どれも、日本人が「本当はそうしたい」と思っていることばかり。できないのは、性格の問題ではなく、社会に合わせて生きているからだと思っています。
イタリアと日本、それぞれの歴史や文化のルーツをたどりながら、その違いがわかれば、生き方は自分で選べます。
イタリア人が普段やっている「今日から出来る30のアクション」を読者一人一人が実行すれば、
日本社会をより幸せに生きる社会にみんなで変えられる、そんな本をいま一冊にまとめています。
1992年に渡伊してから16年、私はフィレンツェで暮らしました。
日本でトスカーナブームが起きた頃、雑誌や出版社からの取材依頼が相次ぎ、現地コーディネーターとして数多くの撮影に携わりました。『25ans』(アシェット婦人画報社)のフェラガモ宮殿でのタレント撮影もそのひとつです。イタリアの上流階級の邸宅でのファッション撮影の際、日本人クルーとイタリア人スタッフの仕事に対する緊張感がまるで違うという体験をしました。
帰国後は会員制の文化サロンを立ち上げ、14年にわたって主宰しています。ワイン片手のイタリア語講座、イタリア人シェフの料理教室、トスカーナや南イタリア・チレントでのオリーブ収穫や料理体験。イタリアを「知る」のではなく「体験する」場をつくってきました。
2014年、その活動を評価され、湘南T-SITE蔦屋書店のオープニングスタッフとして「食」の本のコンシェルジュに就任。企画したイベントで、2015年度の年間売上1位を獲得しました。本を売る現場に立った経験は、いまも私の中に残っています。
2016年、イタリア映画『Bella Vita』の上映イベントで、映画に使われたワイン「ZIOBAFFA」を飲みながら鑑賞する企画をイタリア側に提案しました。ワイナリーオーナーのピエルジョルジョ・カステッラーニ氏からワイナリーに招待を受け、アディダスのCEOカスパー・ローステッド氏と同席。(両氏は世界的画家 故キースヘリング氏と親友のため交流がある)
驚いたのは、ワイナリーオーナー ピエルジョルジョが、私をアディダスのCEOと同等に扱った事でした。「本物の大物は、人を差別しない。」イタリアという社会の芯を見た気がしました。
その後、ZIOBAFFA(ジオバッファ)日本アンバサダーに任命、
2017年、映画監督ジェーソンバッファ氏来日ワインイベントを南青山にて開催、大成功を収める。

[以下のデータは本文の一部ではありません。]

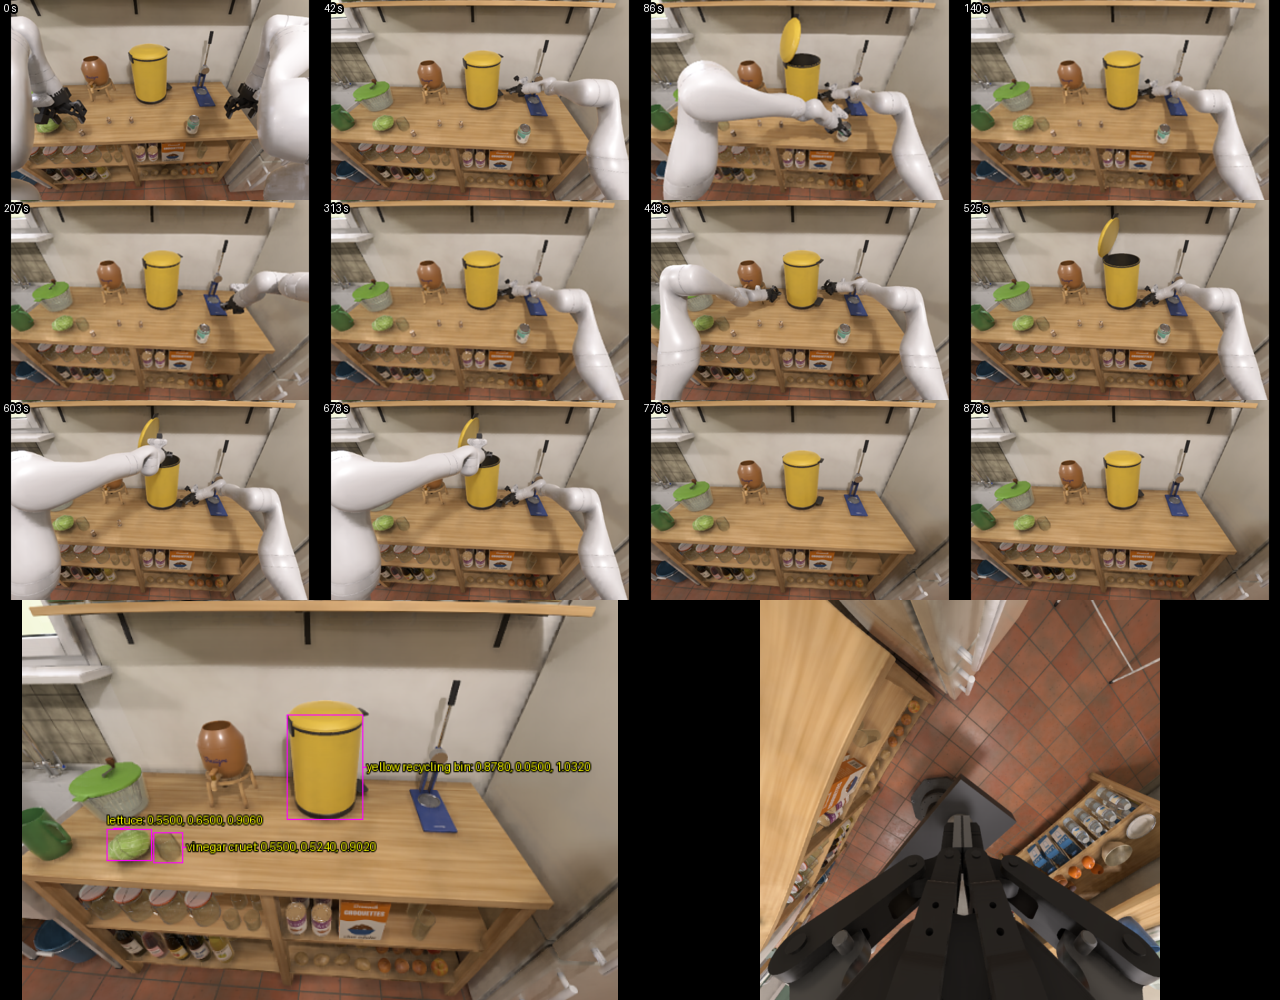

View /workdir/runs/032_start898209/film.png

2018年には、雑誌「HONEY」の26ページに及ぶ特集でライターとイタリアへ。
2019年、今上天皇の即位の礼に招待されたイタリア代表団の副リエゾンを務めました。(リエゾンは外務省イタリアミラノ領事官)
2025年には、75歳の建築家であり彫刻家の中山和比古さんの「イタリアの小さな村を車で巡りながら、3か月、暮らすように旅をしたい」という夢に、88日間コーチング伴走をしました。
旅の途中で、頑固だと言われていた中山さんが少しずつ変化、『人は環境が変わり、気づかせる役目の人が伴走すれば何歳からでも変われる。』それを目の前で見た、マジックイタリア88日間でした。
ファッション、出版、食、ワイン、そして外交。イタリア社会のさまざまな層に、私自身の人柄のみで入り込んできました。そしていまも、イタリアで多くの日本人の人生が変わる瞬間に立ち会い続けています。この本に書いていることは、すべてその中で見てきたことです。